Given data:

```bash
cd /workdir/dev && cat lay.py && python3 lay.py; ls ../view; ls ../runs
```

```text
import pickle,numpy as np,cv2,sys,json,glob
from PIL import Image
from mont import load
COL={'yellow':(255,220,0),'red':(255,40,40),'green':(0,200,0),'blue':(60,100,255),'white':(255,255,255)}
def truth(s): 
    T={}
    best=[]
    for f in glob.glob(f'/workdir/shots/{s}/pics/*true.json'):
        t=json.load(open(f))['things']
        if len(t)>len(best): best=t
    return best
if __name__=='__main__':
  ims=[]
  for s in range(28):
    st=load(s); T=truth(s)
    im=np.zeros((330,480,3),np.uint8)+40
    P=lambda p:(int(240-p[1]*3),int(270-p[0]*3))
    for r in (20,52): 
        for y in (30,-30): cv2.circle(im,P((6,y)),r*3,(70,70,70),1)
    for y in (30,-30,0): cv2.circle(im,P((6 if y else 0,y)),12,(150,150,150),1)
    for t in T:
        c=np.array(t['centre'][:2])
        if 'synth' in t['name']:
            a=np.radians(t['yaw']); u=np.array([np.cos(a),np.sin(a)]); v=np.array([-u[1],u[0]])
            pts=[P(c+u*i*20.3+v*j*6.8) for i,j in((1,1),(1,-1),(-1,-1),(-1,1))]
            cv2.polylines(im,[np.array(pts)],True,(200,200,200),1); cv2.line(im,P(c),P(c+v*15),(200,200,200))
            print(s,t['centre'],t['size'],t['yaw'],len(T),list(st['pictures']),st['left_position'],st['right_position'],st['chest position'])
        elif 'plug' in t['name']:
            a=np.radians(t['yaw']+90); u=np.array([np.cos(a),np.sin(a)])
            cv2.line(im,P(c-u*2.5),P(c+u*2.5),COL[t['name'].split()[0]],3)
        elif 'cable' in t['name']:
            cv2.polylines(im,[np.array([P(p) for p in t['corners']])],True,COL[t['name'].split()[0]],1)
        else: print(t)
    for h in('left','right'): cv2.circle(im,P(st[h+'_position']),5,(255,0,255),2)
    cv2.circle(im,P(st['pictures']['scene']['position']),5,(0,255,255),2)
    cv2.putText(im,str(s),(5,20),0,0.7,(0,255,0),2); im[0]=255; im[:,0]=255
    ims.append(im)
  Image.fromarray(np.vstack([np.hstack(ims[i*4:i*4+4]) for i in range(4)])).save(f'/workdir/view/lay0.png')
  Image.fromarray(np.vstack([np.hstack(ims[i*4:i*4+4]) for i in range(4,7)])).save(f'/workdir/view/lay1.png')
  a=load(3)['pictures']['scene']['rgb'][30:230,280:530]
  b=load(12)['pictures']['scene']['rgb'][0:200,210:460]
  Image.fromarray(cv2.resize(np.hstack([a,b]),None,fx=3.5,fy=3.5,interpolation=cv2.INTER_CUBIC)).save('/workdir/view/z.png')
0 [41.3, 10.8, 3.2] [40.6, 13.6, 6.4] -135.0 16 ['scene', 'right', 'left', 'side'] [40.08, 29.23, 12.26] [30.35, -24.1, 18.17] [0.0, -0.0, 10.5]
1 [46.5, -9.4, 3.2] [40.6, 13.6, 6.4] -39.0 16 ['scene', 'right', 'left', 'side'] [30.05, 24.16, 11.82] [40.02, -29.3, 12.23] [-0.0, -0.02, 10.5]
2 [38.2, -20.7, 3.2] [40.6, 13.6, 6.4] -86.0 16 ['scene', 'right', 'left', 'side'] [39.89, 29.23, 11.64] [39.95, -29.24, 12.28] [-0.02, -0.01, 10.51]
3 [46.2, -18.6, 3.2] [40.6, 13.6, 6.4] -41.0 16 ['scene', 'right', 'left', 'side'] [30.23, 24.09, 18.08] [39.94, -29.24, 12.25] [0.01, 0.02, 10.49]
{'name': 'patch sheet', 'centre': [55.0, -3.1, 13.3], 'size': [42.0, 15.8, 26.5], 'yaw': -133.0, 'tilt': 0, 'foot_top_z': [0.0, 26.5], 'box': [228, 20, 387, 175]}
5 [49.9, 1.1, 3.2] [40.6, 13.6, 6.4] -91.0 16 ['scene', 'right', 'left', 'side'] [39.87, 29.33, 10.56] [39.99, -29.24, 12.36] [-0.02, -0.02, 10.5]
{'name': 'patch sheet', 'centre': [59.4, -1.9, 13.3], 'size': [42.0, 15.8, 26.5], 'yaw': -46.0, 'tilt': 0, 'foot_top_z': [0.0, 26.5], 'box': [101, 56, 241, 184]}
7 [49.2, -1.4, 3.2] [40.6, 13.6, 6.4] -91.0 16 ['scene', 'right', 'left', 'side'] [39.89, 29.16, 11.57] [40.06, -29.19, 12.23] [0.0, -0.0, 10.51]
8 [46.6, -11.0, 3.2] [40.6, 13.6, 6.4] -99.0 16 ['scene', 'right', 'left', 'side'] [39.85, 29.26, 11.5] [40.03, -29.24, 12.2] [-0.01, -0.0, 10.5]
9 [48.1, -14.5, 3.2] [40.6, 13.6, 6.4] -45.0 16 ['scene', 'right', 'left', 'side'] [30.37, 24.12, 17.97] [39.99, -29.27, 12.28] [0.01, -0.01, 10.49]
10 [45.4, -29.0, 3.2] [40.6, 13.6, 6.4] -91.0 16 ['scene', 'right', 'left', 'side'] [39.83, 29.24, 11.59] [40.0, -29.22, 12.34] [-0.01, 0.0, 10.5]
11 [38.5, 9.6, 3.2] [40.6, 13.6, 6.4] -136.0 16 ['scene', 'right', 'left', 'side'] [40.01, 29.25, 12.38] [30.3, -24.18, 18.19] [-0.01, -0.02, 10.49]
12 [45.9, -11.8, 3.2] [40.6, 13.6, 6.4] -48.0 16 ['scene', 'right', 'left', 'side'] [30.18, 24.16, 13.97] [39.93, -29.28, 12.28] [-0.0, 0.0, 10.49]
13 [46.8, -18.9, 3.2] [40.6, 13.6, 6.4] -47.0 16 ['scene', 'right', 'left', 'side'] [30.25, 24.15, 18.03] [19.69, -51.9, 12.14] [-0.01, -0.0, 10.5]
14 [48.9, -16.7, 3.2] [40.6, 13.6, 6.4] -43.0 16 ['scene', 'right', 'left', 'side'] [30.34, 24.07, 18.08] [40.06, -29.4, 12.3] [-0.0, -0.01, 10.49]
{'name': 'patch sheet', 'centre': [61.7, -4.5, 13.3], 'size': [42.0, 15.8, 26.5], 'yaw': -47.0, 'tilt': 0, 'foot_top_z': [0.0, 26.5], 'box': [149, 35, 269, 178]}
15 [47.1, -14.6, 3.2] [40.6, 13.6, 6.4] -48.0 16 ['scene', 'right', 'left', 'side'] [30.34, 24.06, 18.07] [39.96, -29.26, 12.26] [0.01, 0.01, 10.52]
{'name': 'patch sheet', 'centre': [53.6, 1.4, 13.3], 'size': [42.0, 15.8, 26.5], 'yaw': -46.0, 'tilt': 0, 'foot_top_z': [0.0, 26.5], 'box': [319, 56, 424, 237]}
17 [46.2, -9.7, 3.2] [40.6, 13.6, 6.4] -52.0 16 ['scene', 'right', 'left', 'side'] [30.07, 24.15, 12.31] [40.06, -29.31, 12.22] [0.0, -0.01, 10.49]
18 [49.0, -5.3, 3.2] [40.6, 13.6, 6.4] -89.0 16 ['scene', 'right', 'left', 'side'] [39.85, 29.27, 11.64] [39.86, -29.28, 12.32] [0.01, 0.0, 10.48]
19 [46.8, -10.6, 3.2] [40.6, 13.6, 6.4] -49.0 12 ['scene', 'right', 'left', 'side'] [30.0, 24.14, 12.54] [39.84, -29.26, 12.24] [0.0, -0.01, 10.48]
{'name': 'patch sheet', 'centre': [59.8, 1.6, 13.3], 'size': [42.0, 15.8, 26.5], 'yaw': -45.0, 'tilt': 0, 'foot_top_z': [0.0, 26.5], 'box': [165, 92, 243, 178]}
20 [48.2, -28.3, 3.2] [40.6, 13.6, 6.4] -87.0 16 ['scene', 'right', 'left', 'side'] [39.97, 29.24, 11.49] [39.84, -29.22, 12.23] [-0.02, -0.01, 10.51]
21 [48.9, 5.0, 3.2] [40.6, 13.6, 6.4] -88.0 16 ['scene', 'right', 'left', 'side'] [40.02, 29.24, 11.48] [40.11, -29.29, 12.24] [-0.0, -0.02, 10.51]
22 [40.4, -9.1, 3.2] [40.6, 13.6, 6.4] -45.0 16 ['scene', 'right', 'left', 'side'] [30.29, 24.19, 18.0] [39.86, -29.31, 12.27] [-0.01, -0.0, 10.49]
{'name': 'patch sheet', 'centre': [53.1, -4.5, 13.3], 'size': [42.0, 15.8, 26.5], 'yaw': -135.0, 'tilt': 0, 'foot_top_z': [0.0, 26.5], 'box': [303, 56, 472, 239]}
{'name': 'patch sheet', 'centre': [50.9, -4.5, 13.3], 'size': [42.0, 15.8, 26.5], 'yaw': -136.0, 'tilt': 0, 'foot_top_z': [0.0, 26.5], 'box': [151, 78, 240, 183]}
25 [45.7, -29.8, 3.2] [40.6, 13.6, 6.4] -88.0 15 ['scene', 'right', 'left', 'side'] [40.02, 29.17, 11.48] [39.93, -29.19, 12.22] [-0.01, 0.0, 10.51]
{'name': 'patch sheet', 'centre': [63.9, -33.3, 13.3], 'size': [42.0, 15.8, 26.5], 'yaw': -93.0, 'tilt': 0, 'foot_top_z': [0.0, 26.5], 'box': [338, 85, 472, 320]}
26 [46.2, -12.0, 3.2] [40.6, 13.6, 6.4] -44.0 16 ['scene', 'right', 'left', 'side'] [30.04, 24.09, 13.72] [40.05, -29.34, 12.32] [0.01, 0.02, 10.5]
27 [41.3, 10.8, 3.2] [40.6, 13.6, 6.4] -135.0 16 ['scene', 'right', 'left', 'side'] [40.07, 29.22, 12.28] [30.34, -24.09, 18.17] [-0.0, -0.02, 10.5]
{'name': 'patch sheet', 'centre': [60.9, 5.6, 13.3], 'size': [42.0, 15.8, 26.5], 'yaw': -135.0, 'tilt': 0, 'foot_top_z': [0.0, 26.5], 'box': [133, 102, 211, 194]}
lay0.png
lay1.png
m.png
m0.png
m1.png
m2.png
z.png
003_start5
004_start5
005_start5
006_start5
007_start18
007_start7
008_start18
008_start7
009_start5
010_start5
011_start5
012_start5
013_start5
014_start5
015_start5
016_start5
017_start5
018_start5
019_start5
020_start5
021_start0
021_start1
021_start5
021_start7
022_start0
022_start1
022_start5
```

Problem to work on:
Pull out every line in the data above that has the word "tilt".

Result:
{'name': 'patch sheet', 'centre': [55.0, -3.1, 13.3], 'size': [42.0, 15.8, 26.5], 'yaw': -133.0, 'tilt': 0, 'foot_top_z': [0.0, 26.5], 'box': [228, 20, 387, 175]}
{'name': 'patch sheet', 'centre': [59.4, -1.9, 13.3], 'size': [42.0, 15.8, 26.5], 'yaw': -46.0, 'tilt': 0, 'foot_top_z': [0.0, 26.5], 'box': [101, 56, 241, 184]}
{'name': 'patch sheet', 'centre': [61.7, -4.5, 13.3], 'size': [42.0, 15.8, 26.5], 'yaw': -47.0, 'tilt': 0, 'foot_top_z': [0.0, 26.5], 'box': [149, 35, 269, 178]}
{'name': 'patch sheet', 'centre': [53.6, 1.4, 13.3], 'size': [42.0, 15.8, 26.5], 'yaw': -46.0, 'tilt': 0, 'foot_top_z': [0.0, 26.5], 'box': [319, 56, 424, 237]}
{'name': 'patch sheet', 'centre': [59.8, 1.6, 13.3], 'size': [42.0, 15.8, 26.5], 'yaw': -45.0, 'tilt': 0, 'foot_top_z': [0.0, 26.5], 'box': [165, 92, 243, 178]}
{'name': 'patch sheet', 'centre': [53.1, -4.5, 13.3], 'size': [42.0, 15.8, 26.5], 'yaw': -135.0, 'tilt': 0, 'foot_top_z': [0.0, 26.5], 'box': [303, 56, 472, 239]}
{'name': 'patch sheet', 'centre': [50.9, -4.5, 13.3], 'size': [42.0, 15.8, 26.5], 'yaw': -136.0, 'tilt': 0, 'foot_top_z': [0.0, 26.5], 'box': [151, 78, 240, 183]}
{'name': 'patch sheet', 'centre': [63.9, -33.3, 13.3], 'size': [42.0, 15.8, 26.5], 'yaw': -93.0, 'tilt': 0, 'foot_top_z': [0.0, 26.5], 'box': [338, 85, 472, 320]}
{'name': 'patch sheet', 'centre': [60.9, 5.6, 13.3], 'size': [42.0, 15.8, 26.5], 'yaw': -135.0, 'tilt': 0, 'foot_top_z': [0.0, 26.5], 'box': [133, 102, 211, 194]}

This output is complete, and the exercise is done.